Sem desvalorizar a reforma tributária, tema do qual já tratei aqui, temos a esperada aprovação do marco fiscal apresentado no dia 30 de março como a bala de ouro para, de forma clara, balizar o gasto público no Brasil e assegurar credibilidade fiscal ao governo.
Quando escrevi esta coluna, o novo marco fiscal ainda não havia sido divulgado. Assim, corro o risco de antecipar opiniões sobre uma proposta que não conhecemos por completo. Temos, porém, algumas certezas e pistas. O governo emitiu sinais de que a nova âncora seria pautada pelo princípio de que o Estado não pode gastar mais do que arrecada.
O novo arcabouço prevê um mecanismo de ajuste das contas públicas no caso de não atendimento às normas a serem estabelecidas. A regra combinaria gasto com a meta de superávit primário. Além disso, há previsão de zerar o déficit primário em 2024, conforme antecipou Tebet. Ao se manifestar sobre o tema, ela disse que a nova regra não incluirá exceções, mas permitirá um pouco mais de gastos em situações graves. O dilema é como conciliar uma situação fiscal em deterioração, a necessidade de maior gasto em áreas críticas e, ainda assim, criar uma expectativa de redução da dívida pública.

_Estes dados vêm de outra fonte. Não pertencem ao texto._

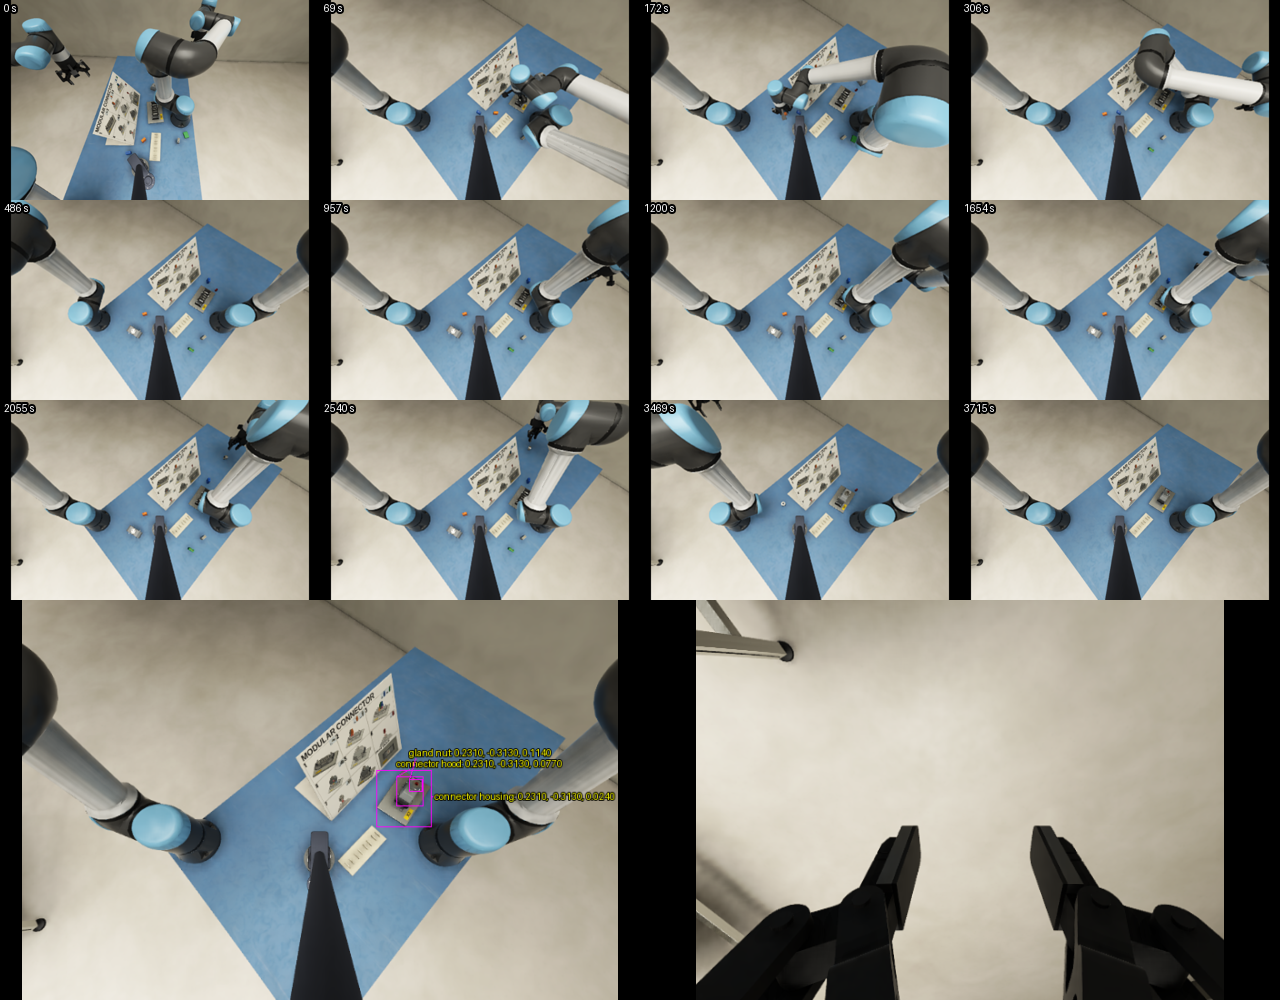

“O governo e o Congresso terão que propor cortes e redirecionar gastos. É aí que mora o perigo”

Para seguir esse princípio, o governo e o Congresso Nacional terão de propor cortes e redirecionar gastos, além de estabelecer com clareza o que fica dentro e o que fica fora do novo marco. Aí é que mora o perigo. A escolha do que fica fora pode ser a diferença entre o sucesso e o fracasso da proposta. Sem duvidar das boas intenções da equipe econômica e das lideranças do Congresso, resta saber se, no fim das contas, o resultado será positivo, já que, politicamente, a questão é complexa.
A equipe econômica — que busca uma abordagem pragmática para o tema — sofre com o “fogo amigo”. O ministro da Fazenda, Fernando Haddad, cujo empenho em trazer credibilidade e previsibilidade para a economia é evidente, enfrenta resistências internas. Críticas contundentes por parte de protagonistas do mundo político à equipe econômica e ao Banco Central atrapalham muito. No Congresso, a oposição vai lutar para dar menos espaço fiscal para os gastos do governo. Enfim, teremos um sério embate de posições sob o olhar atento do mercado financeiro.
Entre a cruz e a caldeirinha, a equipe econômica vai enfrentar várias escolhas de Sofia: agradar ao público interno do governo e ao PT mas desagradar ao mercado; resistir às opiniões do Congresso ou conciliar-se com as forças predominantes lá representadas. E além disso precisa provocar boas expectativas junto aos agentes econômicos, entre alguns outros dilemas. No entanto, caso a bala de ouro seja desperdiçada, muita munição terá de ser gasta para remediar a situação. Tanto para promover a credibilidade fiscal do governo quanto para evitar uma grave e generalizada crise de confiança na economia.